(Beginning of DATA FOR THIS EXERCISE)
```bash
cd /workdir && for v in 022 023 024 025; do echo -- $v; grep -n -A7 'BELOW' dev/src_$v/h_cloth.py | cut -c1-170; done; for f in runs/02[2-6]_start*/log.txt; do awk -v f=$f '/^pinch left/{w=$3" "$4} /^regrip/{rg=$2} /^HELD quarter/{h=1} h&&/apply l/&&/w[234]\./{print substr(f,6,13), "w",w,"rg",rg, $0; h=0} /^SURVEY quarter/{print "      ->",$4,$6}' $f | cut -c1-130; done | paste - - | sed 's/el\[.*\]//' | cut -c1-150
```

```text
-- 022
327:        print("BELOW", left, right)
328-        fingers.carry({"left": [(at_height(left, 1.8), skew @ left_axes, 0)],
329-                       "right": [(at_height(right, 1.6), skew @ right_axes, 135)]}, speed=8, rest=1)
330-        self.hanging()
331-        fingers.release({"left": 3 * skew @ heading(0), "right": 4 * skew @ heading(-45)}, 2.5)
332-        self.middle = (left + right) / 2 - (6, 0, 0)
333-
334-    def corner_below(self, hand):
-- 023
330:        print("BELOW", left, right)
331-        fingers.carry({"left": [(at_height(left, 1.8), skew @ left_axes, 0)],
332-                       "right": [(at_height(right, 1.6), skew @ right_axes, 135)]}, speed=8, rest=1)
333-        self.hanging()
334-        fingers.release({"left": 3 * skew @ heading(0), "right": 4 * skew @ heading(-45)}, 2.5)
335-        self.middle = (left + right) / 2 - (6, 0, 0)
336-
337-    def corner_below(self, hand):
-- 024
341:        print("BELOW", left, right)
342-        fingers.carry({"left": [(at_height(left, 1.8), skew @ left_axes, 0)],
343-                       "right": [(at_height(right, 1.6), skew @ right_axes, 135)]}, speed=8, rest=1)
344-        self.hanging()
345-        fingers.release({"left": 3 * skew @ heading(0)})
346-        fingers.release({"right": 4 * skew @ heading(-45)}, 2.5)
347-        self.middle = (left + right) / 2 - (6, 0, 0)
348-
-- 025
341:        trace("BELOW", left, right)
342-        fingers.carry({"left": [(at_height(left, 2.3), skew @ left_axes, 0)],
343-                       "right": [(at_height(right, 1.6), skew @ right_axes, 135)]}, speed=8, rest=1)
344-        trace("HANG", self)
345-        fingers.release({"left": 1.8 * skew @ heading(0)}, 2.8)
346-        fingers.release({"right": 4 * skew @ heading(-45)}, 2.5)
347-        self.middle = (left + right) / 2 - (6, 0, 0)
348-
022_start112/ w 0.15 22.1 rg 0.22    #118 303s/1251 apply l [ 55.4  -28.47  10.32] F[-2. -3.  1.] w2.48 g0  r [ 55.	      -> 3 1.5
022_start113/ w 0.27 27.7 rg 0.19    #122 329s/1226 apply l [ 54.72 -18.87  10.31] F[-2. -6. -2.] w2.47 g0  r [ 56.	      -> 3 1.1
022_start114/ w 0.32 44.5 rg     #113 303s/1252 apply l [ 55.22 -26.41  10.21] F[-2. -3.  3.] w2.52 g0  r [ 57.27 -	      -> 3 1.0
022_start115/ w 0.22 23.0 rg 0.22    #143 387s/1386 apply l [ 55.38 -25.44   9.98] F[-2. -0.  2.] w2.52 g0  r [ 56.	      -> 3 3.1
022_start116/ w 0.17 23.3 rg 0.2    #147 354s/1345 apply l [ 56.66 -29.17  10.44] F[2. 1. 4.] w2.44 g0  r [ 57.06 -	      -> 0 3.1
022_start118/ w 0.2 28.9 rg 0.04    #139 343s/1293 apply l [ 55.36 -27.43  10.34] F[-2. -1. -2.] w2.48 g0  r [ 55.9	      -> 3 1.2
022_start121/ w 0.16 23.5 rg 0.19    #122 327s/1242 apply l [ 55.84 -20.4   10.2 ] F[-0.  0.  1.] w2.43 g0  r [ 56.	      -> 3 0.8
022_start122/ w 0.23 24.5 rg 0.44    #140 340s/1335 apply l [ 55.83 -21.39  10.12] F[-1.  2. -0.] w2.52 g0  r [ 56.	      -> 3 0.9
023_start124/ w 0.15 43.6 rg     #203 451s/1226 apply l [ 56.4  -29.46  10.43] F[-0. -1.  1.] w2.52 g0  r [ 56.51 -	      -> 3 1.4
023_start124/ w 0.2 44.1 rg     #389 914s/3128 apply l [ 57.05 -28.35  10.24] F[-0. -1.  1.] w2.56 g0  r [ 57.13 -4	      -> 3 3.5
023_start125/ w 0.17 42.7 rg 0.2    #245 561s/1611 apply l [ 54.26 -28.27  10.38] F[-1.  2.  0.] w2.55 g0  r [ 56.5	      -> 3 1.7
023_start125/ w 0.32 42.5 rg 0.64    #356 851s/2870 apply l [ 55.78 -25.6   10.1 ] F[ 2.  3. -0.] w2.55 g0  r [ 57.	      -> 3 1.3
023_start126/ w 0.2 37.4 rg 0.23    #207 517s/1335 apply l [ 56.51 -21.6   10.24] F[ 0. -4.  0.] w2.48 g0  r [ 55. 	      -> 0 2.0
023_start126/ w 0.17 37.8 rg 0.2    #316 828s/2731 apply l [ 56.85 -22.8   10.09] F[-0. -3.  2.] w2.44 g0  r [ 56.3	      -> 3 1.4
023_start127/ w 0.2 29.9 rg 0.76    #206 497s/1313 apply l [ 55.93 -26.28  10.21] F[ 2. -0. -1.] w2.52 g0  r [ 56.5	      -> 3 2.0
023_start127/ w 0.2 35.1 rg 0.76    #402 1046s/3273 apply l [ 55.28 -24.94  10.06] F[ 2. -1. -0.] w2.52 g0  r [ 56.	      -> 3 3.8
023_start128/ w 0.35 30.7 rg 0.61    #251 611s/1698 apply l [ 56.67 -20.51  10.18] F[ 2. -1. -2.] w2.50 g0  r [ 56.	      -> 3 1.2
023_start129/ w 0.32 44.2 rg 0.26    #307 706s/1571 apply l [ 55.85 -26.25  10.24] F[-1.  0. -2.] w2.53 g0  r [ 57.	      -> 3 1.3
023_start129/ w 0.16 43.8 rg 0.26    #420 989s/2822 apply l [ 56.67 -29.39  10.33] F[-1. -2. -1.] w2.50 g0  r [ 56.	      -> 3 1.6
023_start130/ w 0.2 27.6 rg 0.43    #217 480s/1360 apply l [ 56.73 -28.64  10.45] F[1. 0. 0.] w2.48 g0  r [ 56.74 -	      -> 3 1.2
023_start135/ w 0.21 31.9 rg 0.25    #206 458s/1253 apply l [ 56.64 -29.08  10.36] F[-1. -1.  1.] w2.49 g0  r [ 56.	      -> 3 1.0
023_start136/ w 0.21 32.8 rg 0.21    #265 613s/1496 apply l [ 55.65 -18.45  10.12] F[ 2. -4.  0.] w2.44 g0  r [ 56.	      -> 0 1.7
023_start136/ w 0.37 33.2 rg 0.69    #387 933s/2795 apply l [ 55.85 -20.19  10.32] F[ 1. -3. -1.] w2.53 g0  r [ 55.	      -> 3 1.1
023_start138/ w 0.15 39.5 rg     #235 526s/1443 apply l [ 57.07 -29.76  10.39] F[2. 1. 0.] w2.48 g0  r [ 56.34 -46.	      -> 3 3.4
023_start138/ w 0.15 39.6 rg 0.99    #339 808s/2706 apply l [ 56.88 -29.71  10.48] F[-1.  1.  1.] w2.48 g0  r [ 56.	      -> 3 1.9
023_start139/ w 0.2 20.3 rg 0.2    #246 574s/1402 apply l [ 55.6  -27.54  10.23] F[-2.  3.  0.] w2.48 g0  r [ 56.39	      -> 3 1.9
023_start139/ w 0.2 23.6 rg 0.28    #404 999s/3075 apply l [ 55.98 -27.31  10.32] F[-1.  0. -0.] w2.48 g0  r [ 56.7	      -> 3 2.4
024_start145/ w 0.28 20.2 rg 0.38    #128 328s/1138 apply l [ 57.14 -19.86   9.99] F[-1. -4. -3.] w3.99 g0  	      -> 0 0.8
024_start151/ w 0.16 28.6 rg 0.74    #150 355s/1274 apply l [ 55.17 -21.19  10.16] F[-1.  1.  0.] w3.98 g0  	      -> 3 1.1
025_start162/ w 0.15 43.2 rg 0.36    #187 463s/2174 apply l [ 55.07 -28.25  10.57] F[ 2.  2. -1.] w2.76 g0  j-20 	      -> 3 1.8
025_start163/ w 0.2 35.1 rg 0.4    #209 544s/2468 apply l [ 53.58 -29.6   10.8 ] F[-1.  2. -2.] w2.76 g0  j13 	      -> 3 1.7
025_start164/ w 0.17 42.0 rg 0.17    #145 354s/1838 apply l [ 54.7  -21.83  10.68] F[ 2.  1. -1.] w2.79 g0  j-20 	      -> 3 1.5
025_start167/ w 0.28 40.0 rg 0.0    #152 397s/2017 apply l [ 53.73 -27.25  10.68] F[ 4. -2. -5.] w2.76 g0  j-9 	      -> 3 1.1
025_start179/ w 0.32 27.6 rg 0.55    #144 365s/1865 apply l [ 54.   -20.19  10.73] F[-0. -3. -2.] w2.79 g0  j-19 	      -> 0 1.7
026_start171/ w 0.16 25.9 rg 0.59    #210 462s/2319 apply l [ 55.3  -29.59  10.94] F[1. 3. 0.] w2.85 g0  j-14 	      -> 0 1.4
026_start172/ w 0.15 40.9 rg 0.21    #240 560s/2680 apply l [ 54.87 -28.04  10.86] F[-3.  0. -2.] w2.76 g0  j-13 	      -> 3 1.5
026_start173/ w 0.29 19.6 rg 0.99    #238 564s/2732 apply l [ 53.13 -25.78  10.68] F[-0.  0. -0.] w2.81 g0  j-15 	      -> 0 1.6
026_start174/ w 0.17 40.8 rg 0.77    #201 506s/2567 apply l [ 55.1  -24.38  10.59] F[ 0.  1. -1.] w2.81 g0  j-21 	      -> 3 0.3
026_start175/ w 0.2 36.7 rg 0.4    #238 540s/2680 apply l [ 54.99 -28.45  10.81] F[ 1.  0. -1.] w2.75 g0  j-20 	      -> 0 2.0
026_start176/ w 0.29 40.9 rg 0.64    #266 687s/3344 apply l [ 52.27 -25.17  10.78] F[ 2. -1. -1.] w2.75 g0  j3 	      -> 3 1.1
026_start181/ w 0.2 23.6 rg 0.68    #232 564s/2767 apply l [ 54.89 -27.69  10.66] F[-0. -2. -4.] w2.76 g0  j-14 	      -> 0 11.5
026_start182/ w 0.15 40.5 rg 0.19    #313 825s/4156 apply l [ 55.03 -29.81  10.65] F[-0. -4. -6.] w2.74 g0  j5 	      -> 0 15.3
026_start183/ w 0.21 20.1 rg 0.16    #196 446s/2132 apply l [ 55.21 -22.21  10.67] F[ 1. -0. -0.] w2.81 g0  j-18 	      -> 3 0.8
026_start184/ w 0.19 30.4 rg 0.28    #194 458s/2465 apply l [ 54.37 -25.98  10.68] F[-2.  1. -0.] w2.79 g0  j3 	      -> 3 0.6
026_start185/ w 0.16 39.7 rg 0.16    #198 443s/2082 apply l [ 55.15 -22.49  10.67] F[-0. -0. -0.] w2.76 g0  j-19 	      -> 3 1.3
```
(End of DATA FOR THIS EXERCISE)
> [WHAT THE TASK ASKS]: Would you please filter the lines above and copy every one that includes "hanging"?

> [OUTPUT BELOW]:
330-        self.hanging()
333-        self.hanging()
344-        self.hanging()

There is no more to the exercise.